I came out for a smoke break. I can only take so much of being around that many people before I start to spiral and need to step out. I guess the only time I was ever confident in a large group was when I was drunk. The time it takes my social clock to run out drastically falls when Jeff shows up.
“You’re a million miles away. Should I be worried?”
“Huh?” I said, coming around from my stupor. “Oh, sure. I have talked to him.”
“And?”
“And what?”
“Should I be worried about you? You’ve been a bit on edge recently.”
“Nah, I am golden. What were you going to say about Jeff?”
“After his relapse a few weeks ago, he has really turned it around. It’s quite impressive really…”
Sandy kept talking, but I knew I had lost her trail immediately. I can’t get this guy out of my head. Just as it seemed that the attention he was getting had begun to die down, he came to the session looking almost identical to the day that he joined. Even his hair was tousled the same way, like he had used something to style it that way. Then a week later, he was back and calling it a momentary lapse in judgement.

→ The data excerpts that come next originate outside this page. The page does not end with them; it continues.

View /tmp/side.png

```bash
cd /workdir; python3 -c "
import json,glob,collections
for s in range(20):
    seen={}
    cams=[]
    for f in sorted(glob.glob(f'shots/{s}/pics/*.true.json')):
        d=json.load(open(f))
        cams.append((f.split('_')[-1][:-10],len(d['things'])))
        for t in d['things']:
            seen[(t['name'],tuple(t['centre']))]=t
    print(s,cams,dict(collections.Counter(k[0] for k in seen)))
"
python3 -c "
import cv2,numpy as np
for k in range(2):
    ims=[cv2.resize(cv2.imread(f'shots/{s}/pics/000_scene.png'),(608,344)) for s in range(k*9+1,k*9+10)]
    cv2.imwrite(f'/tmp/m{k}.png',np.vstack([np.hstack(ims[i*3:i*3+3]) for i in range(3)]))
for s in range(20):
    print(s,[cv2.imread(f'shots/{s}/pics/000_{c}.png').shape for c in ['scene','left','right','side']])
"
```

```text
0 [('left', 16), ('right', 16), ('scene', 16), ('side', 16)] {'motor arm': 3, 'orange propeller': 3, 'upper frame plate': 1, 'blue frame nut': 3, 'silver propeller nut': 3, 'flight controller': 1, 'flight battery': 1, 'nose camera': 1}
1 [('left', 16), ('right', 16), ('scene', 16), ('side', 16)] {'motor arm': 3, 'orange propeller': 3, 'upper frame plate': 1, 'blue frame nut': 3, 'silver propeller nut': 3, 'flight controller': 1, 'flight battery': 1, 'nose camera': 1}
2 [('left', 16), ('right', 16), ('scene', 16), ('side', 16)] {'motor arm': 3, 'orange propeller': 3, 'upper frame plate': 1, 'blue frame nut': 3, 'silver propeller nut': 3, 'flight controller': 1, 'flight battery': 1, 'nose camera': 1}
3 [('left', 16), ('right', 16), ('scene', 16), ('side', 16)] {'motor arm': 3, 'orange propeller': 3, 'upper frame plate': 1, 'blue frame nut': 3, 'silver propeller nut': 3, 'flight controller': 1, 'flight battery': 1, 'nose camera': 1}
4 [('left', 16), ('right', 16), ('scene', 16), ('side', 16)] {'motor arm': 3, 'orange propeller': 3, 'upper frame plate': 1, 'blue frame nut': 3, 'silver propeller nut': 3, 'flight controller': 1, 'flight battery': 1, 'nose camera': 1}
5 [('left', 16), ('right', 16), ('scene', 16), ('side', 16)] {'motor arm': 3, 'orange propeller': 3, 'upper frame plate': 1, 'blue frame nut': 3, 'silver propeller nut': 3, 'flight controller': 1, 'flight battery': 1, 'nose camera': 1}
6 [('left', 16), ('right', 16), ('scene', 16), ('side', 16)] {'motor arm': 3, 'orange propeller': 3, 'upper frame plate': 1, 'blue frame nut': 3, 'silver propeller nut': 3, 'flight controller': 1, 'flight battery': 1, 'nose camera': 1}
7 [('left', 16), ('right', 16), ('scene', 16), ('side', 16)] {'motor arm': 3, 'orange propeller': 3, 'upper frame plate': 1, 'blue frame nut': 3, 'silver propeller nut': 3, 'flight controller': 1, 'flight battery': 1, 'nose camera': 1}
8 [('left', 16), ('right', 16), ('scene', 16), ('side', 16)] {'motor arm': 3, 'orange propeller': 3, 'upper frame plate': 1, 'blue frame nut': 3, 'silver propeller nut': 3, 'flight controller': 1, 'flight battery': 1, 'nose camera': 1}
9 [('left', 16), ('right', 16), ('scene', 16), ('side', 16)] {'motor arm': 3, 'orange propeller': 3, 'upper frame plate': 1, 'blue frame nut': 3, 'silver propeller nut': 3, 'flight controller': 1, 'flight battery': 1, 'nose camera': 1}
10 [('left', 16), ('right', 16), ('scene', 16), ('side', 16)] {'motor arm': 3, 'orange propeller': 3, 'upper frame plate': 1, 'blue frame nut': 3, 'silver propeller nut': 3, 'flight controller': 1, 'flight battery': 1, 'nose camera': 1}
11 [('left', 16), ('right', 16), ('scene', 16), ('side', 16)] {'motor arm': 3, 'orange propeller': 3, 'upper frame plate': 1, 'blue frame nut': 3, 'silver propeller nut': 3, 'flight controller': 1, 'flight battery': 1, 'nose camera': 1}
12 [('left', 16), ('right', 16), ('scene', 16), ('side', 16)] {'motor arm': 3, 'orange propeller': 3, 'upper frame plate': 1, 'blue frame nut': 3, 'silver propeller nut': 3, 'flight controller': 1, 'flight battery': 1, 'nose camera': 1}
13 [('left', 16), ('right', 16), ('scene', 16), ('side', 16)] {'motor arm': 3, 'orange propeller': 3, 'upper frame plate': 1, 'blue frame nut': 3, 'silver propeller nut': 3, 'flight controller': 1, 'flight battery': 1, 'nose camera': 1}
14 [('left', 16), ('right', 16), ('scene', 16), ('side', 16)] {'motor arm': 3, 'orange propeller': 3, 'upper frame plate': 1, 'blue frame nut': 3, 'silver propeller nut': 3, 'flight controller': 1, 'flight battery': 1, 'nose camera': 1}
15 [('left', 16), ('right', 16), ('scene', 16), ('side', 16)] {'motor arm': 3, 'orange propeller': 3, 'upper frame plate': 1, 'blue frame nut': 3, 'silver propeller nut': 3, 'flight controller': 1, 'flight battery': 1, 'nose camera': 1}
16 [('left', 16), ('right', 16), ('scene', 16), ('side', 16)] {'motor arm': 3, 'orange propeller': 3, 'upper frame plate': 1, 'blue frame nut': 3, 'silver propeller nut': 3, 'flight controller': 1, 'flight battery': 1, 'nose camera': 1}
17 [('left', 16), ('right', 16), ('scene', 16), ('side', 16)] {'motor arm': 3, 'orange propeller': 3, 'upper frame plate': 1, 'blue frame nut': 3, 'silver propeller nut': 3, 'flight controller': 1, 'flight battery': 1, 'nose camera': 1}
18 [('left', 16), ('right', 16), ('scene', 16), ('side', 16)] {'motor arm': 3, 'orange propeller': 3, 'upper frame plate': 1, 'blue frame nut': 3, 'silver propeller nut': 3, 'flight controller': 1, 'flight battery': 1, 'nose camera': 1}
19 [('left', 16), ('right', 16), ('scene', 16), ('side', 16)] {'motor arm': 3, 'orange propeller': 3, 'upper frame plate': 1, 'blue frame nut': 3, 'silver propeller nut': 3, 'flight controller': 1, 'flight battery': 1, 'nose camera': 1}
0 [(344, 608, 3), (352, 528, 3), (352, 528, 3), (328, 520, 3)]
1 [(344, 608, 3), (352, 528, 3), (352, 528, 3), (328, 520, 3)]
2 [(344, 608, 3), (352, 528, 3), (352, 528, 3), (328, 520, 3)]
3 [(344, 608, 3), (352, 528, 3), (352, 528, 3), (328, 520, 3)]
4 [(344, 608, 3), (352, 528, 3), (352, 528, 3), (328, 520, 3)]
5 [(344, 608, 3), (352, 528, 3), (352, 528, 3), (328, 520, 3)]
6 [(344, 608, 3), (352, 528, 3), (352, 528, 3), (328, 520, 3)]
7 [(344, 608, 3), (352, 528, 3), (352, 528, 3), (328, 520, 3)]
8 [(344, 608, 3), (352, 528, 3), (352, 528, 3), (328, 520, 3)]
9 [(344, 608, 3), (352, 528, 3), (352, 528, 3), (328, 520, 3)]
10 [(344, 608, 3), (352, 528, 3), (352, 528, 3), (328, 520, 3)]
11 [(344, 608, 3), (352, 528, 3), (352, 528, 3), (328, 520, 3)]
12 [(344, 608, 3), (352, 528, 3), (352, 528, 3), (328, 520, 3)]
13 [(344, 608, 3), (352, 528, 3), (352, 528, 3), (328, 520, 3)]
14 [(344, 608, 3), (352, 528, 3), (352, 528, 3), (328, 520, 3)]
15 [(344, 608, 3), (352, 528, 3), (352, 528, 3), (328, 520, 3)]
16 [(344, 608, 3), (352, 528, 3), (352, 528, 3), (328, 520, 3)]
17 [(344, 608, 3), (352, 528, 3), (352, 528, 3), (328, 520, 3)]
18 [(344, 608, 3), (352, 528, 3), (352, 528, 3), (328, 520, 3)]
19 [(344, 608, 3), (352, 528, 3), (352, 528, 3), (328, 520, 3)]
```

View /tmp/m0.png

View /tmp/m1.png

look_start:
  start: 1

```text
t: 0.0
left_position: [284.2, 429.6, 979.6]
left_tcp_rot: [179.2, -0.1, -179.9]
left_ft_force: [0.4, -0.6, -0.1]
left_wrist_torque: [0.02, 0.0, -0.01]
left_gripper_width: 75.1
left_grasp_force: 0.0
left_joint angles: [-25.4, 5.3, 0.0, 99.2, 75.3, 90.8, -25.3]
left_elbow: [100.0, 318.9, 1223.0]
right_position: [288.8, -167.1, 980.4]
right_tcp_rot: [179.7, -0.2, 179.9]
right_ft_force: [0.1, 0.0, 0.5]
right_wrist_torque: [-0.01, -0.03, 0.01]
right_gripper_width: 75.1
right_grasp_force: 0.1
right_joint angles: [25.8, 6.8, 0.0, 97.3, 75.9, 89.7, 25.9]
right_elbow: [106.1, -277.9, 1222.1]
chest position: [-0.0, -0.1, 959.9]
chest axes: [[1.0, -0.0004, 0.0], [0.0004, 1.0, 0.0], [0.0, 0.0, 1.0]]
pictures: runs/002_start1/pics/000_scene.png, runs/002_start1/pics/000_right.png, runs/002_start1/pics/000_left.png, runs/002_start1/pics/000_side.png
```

I am so sick of this. I don’t believe any of it. He is so obviously trying to vie for attention. I know I can get obsessive, and I know I should probably ignore the compulsion to take this any farther than I already have but something has already snapped in my head. I know that I am going to follow him. I have to.
After the session and after a little small talk, Jeff decides to leave behind his gaggle, declaring that he ‘has to be up for a big meeting tomorrow’. I get into my little red Fiesta and tap her on the dashboard.
“We’re gonna go check him out, girly. Play nice now, ya hear?”
She responds by starting first time; it must be fate. I make sure to leave before he can get to his car. I always park around the corner from the centre, as I don’t want people to know my personal details. It’s probably true that most people who have trust issues have either been hurt or have something to hide. In my case, it’s probably both.
Walking to my car, I start to plan out the steps in my head. Tonight is just to check out where he lives, or where he hangs out. I’ll keep my distance and observe for now. By instinct I reach to the glove box and when I open it to see it empty, void of alcohol, I shake my head and try to refocus myself.
“Come on. Don’t do this, you know it won’t end we—”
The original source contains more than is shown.